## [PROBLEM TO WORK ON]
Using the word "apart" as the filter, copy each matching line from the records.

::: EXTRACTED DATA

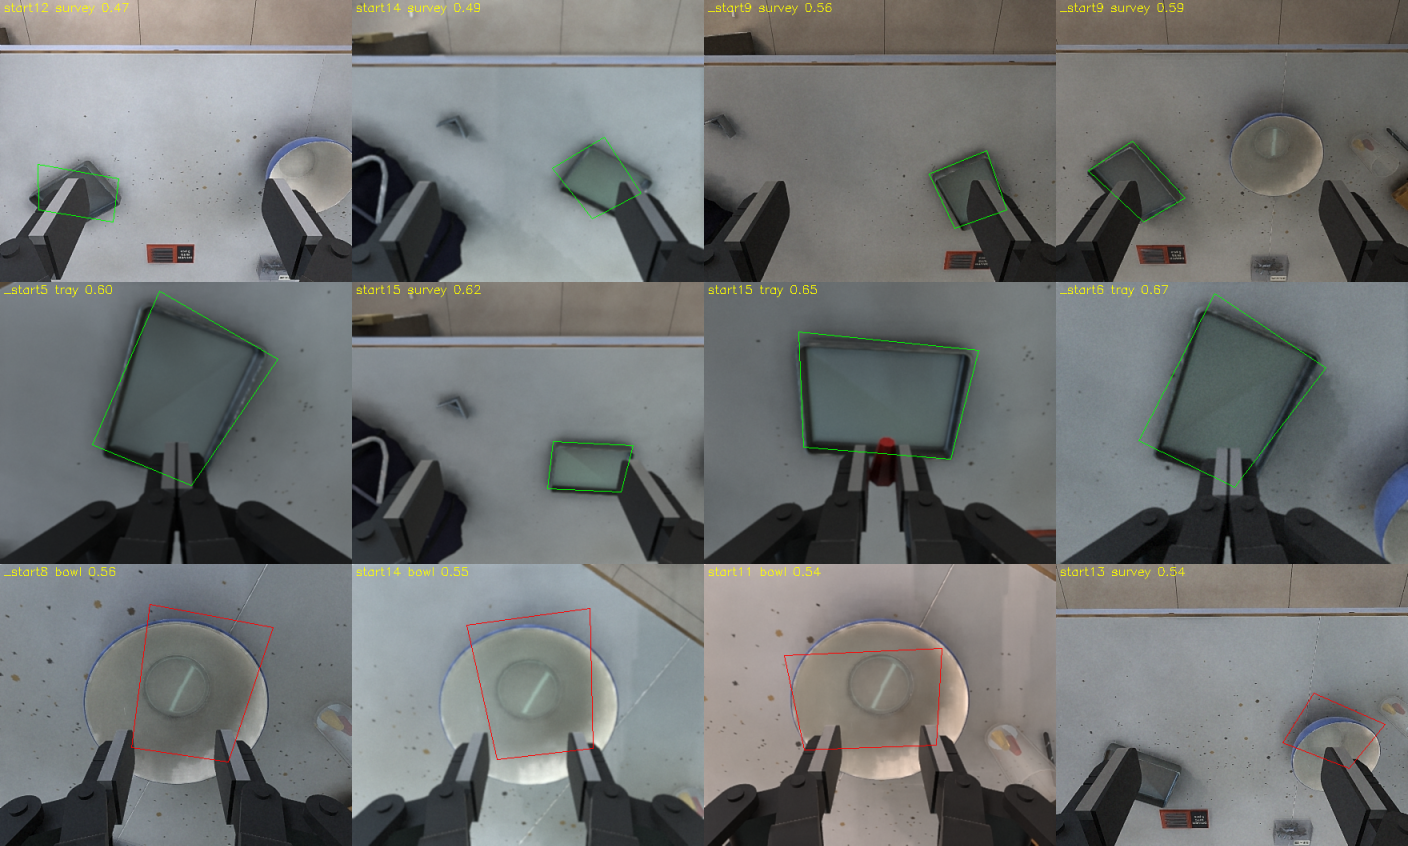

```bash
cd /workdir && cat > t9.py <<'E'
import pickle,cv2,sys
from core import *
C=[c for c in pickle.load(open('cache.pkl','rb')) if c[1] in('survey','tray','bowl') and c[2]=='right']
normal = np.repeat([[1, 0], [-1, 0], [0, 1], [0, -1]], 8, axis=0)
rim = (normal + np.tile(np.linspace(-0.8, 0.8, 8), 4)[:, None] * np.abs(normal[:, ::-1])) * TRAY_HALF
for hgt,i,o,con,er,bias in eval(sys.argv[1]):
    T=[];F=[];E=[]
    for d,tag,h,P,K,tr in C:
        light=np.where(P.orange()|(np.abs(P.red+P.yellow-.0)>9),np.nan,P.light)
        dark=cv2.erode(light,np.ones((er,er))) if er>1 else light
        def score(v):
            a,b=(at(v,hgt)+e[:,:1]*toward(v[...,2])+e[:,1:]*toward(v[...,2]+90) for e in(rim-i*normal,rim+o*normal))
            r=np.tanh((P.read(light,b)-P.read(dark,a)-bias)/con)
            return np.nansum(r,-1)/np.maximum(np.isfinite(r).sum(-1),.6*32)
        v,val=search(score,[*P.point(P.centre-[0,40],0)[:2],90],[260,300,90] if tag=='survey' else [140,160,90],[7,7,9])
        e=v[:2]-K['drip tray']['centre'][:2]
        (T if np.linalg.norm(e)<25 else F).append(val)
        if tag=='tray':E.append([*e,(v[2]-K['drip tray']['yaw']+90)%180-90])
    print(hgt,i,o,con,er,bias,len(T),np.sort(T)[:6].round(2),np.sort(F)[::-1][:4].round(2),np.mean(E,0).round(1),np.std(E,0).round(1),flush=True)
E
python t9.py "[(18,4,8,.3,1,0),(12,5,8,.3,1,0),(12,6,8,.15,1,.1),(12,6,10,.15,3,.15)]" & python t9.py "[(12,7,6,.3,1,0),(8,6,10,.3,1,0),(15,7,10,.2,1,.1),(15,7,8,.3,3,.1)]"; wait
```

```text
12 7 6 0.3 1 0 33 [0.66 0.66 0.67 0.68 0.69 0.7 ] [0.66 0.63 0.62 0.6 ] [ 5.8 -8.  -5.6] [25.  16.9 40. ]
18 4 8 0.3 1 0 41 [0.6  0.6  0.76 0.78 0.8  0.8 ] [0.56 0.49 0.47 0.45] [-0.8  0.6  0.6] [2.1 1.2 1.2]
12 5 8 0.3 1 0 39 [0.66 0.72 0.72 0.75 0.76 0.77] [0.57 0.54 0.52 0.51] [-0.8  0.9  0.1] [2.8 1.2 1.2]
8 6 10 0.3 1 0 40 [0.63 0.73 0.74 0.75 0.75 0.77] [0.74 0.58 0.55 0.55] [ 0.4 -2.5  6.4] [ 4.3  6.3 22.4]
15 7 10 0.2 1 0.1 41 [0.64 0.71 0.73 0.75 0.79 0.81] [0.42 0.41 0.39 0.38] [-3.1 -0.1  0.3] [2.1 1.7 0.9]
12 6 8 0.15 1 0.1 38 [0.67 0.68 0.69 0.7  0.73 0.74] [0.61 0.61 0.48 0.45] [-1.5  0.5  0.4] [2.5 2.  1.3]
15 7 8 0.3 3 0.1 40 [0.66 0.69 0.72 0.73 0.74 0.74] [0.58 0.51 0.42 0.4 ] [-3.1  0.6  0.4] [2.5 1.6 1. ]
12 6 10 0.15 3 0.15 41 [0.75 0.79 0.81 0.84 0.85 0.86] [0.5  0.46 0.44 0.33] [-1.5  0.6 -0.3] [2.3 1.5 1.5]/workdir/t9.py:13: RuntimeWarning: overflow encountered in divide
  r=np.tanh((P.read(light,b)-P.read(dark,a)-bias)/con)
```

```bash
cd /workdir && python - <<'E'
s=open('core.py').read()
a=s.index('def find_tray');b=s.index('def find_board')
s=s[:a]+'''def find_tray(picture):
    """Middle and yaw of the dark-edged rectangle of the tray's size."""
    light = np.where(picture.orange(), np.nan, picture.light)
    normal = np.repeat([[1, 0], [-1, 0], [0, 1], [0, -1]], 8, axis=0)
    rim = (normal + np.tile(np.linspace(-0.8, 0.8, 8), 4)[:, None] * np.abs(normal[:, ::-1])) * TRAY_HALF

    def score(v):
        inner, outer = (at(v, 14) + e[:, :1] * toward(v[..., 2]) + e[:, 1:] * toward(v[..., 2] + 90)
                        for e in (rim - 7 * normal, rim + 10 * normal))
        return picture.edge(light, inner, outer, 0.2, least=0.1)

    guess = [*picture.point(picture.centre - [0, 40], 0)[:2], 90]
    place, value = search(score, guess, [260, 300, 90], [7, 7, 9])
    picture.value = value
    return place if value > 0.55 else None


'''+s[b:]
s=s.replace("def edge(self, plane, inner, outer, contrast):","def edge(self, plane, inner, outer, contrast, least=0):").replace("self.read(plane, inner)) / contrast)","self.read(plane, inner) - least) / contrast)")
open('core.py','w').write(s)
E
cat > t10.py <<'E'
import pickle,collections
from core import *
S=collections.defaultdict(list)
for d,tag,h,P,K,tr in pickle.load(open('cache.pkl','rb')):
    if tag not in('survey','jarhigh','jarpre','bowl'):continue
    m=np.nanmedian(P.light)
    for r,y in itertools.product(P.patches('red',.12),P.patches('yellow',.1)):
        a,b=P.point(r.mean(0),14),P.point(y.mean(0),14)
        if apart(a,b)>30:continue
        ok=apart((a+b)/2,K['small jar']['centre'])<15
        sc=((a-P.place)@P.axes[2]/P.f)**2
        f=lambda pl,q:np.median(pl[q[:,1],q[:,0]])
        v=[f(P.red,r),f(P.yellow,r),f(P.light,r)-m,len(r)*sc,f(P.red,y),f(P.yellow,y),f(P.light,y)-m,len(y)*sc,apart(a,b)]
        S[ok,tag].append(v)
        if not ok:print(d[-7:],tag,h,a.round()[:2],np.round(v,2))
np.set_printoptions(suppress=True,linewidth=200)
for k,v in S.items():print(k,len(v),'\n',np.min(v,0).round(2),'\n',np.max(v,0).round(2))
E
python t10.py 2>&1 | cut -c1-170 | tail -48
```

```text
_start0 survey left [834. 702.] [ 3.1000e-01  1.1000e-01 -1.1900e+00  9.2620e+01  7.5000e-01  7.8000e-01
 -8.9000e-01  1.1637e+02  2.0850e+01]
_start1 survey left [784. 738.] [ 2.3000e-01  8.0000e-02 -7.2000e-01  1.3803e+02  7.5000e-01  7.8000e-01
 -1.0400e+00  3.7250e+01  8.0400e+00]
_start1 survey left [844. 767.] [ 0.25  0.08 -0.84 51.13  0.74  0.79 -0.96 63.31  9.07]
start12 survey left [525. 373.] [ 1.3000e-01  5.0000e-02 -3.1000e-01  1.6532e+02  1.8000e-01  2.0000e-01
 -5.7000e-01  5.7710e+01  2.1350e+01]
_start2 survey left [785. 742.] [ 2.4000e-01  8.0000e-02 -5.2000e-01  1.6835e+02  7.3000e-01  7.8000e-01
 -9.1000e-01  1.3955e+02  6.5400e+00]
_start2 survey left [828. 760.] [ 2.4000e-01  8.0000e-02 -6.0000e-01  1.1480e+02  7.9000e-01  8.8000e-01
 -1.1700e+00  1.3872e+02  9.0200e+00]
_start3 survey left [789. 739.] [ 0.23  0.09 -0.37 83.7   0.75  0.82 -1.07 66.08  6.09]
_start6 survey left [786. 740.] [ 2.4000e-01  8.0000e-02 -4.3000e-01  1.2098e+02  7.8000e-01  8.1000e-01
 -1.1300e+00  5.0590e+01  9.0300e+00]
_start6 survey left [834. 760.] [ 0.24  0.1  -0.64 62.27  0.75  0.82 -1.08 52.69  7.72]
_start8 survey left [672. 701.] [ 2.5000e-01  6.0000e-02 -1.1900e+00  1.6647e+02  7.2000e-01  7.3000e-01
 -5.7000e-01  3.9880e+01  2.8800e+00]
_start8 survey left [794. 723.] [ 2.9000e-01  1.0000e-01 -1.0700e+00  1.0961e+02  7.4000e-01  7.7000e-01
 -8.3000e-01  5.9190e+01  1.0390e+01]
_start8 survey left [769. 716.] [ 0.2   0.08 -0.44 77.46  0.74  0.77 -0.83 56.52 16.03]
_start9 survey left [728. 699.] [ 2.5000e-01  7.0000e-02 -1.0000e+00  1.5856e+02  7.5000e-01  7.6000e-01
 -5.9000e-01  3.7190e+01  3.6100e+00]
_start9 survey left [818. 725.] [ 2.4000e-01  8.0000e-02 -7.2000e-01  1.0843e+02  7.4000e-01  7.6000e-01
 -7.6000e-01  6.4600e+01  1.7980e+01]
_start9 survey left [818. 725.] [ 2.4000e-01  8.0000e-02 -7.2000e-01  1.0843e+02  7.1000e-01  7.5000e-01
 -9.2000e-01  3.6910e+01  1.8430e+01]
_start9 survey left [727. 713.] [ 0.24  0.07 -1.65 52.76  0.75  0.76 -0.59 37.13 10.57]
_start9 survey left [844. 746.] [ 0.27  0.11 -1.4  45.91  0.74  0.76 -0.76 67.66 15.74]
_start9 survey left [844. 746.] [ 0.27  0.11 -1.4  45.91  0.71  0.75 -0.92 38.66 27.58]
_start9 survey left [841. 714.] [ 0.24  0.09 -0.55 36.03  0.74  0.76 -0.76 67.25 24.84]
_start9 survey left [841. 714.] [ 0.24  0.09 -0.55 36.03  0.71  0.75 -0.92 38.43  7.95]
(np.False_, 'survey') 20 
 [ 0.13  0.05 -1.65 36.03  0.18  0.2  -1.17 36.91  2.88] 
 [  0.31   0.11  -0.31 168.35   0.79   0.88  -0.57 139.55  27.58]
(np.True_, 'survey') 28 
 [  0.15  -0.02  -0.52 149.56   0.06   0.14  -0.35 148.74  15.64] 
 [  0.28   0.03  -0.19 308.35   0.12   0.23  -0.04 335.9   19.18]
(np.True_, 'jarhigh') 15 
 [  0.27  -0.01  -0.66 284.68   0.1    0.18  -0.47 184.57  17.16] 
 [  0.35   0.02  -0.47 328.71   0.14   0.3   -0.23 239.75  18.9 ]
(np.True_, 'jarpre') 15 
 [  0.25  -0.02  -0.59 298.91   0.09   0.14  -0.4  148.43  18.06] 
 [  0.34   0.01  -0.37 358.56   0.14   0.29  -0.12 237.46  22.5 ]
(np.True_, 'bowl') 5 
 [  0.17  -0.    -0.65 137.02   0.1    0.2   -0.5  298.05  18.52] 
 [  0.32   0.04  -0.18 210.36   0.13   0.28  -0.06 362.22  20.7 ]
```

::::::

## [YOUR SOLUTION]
        if apart(a,b)>30:continue
        ok=apart((a+b)/2,K['small jar']['centre'])<15
        v=[f(P.red,r),f(P.yellow,r),f(P.light,r)-m,len(r)*sc,f(P.red,y),f(P.yellow,y),f(P.light,y)-m,len(y)*sc,apart(a,b)]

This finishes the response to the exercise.